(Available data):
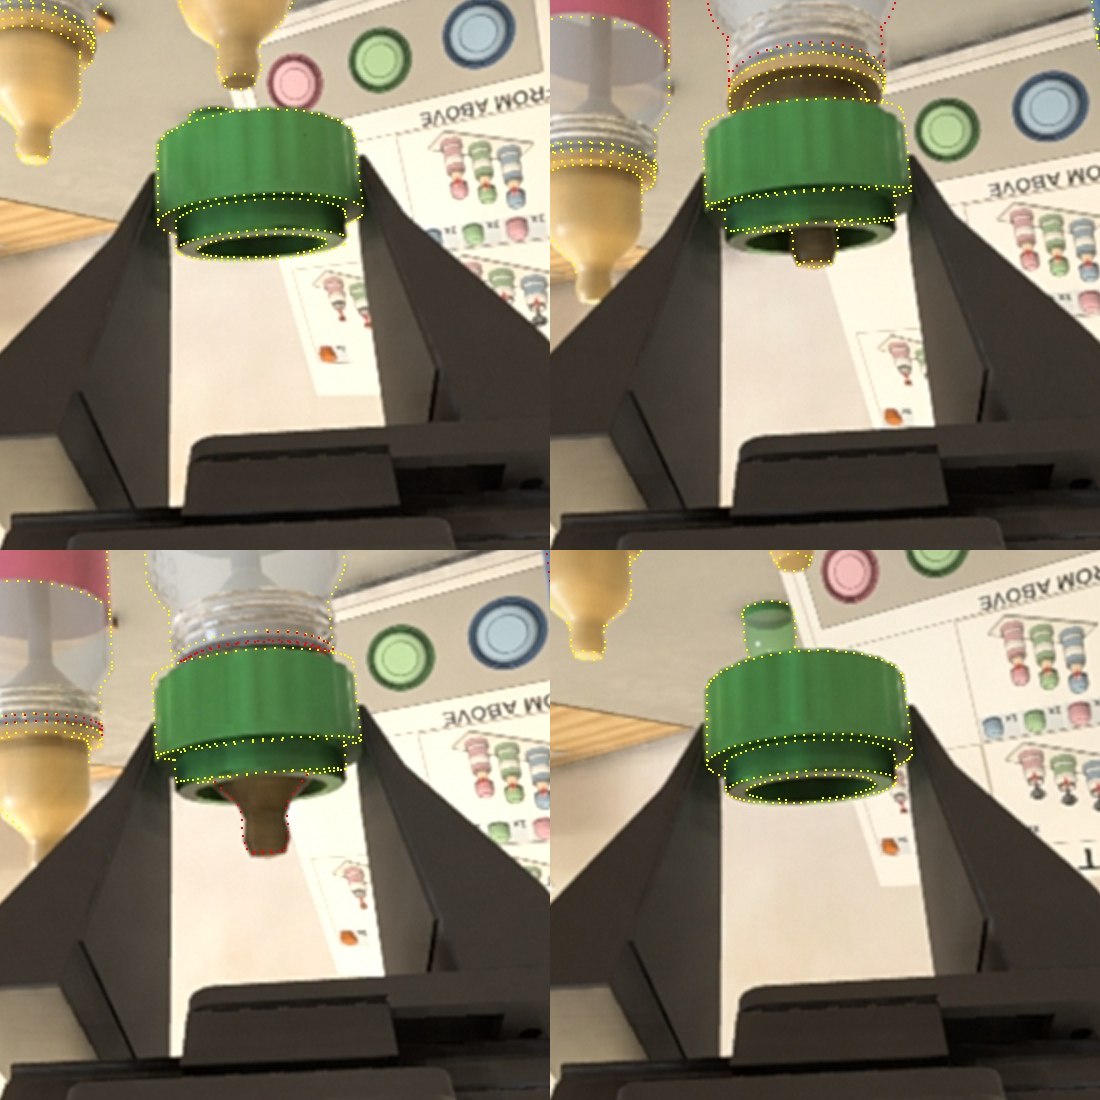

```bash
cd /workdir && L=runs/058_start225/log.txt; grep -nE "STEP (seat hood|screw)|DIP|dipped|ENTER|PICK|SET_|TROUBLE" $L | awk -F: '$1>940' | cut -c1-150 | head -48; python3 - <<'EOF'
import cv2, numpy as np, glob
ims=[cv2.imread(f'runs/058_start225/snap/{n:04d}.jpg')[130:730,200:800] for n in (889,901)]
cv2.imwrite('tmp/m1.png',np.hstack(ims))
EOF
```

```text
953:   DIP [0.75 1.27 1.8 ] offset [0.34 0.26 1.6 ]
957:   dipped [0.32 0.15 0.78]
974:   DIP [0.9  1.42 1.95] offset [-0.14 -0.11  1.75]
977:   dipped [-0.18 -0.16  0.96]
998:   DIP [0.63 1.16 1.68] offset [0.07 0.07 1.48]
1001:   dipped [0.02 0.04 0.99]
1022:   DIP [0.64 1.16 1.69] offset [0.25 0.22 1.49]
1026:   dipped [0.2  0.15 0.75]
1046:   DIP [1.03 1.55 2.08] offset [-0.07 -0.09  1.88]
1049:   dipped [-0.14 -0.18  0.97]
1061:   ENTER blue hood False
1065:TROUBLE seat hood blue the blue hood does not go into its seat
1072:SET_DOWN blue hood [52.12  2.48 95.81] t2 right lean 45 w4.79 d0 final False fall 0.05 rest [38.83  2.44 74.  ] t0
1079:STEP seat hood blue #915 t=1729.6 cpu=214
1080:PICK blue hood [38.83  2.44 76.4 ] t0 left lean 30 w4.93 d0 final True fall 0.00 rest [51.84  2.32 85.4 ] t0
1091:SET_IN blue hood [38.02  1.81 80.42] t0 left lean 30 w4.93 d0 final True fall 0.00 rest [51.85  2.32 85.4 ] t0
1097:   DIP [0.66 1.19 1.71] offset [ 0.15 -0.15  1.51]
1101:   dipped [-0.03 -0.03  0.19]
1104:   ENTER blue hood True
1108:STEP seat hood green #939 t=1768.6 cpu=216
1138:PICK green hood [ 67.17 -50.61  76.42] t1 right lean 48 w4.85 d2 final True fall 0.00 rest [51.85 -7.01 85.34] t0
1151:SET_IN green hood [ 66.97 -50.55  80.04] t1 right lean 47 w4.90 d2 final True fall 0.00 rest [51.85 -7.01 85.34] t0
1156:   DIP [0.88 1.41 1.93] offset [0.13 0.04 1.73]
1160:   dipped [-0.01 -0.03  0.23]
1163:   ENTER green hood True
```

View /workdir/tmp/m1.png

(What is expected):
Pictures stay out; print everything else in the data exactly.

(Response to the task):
```bash
cd /workdir && L=runs/058_start225/log.txt; grep -nE "STEP (seat hood|screw)|DIP|dipped|ENTER|PICK|SET_|TROUBLE" $L | awk -F: '$1>940' | cut -c1-150 | head -48; python3 - <<'EOF'
import cv2, numpy as np, glob
ims=[cv2.imread(f'runs/058_start225/snap/{n:04d}.jpg')[130:730,200:800] for n in (889,901)]
cv2.imwrite('tmp/m1.png',np.hstack(ims))
EOF
```

```text
953:   DIP [0.75 1.27 1.8 ] offset [0.34 0.26 1.6 ]
957:   dipped [0.32 0.15 0.78]
974:   DIP [0.9  1.42 1.95] offset [-0.14 -0.11  1.75]
977:   dipped [-0.18 -0.16  0.96]
998:   DIP [0.63 1.16 1.68] offset [0.07 0.07 1.48]
1001:   dipped [0.02 0.04 0.99]
1022:   DIP [0.64 1.16 1.69] offset [0.25 0.22 1.49]
1026:   dipped [0.2  0.15 0.75]
1046:   DIP [1.03 1.55 2.08] offset [-0.07 -0.09  1.88]
1049:   dipped [-0.14 -0.18  0.97]
1061:   ENTER blue hood False
1065:TROUBLE seat hood blue the blue hood does not go into its seat
1072:SET_DOWN blue hood [52.12  2.48 95.81] t2 right lean 45 w4.79 d0 final False fall 0.05 rest [38.83  2.44 74.  ] t0
1079:STEP seat hood blue #915 t=1729.6 cpu=214
1080:PICK blue hood [38.83  2.44 76.4 ] t0 left lean 30 w4.93 d0 final True fall 0.00 rest [51.84  2.32 85.4 ] t0
1091:SET_IN blue hood [38.02  1.81 80.42] t0 left lean 30 w4.93 d0 final True fall 0.00 rest [51.85  2.32 85.4 ] t0
1097:   DIP [0.66 1.19 1.71] offset [ 0.15 -0.15  1.51]
1101:   dipped [-0.03 -0.03  0.19]
1104:   ENTER blue hood True
1108:STEP seat hood green #939 t=1768.6 cpu=216
1138:PICK green hood [ 67.17 -50.61  76.42] t1 right lean 48 w4.85 d2 final True fall 0.00 rest [51.85 -7.01 85.34] t0
1151:SET_IN green hood [ 66.97 -50.55  80.04] t1 right lean 47 w4.90 d2 final True fall 0.00 rest [51.85 -7.01 85.34] t0
1156:   DIP [0.88 1.41 1.93] offset [0.13 0.04 1.73]
1160:   dipped [-0.01 -0.03  0.23]
1163:   ENTER green hood True
```

View /workdir/tmp/m1.png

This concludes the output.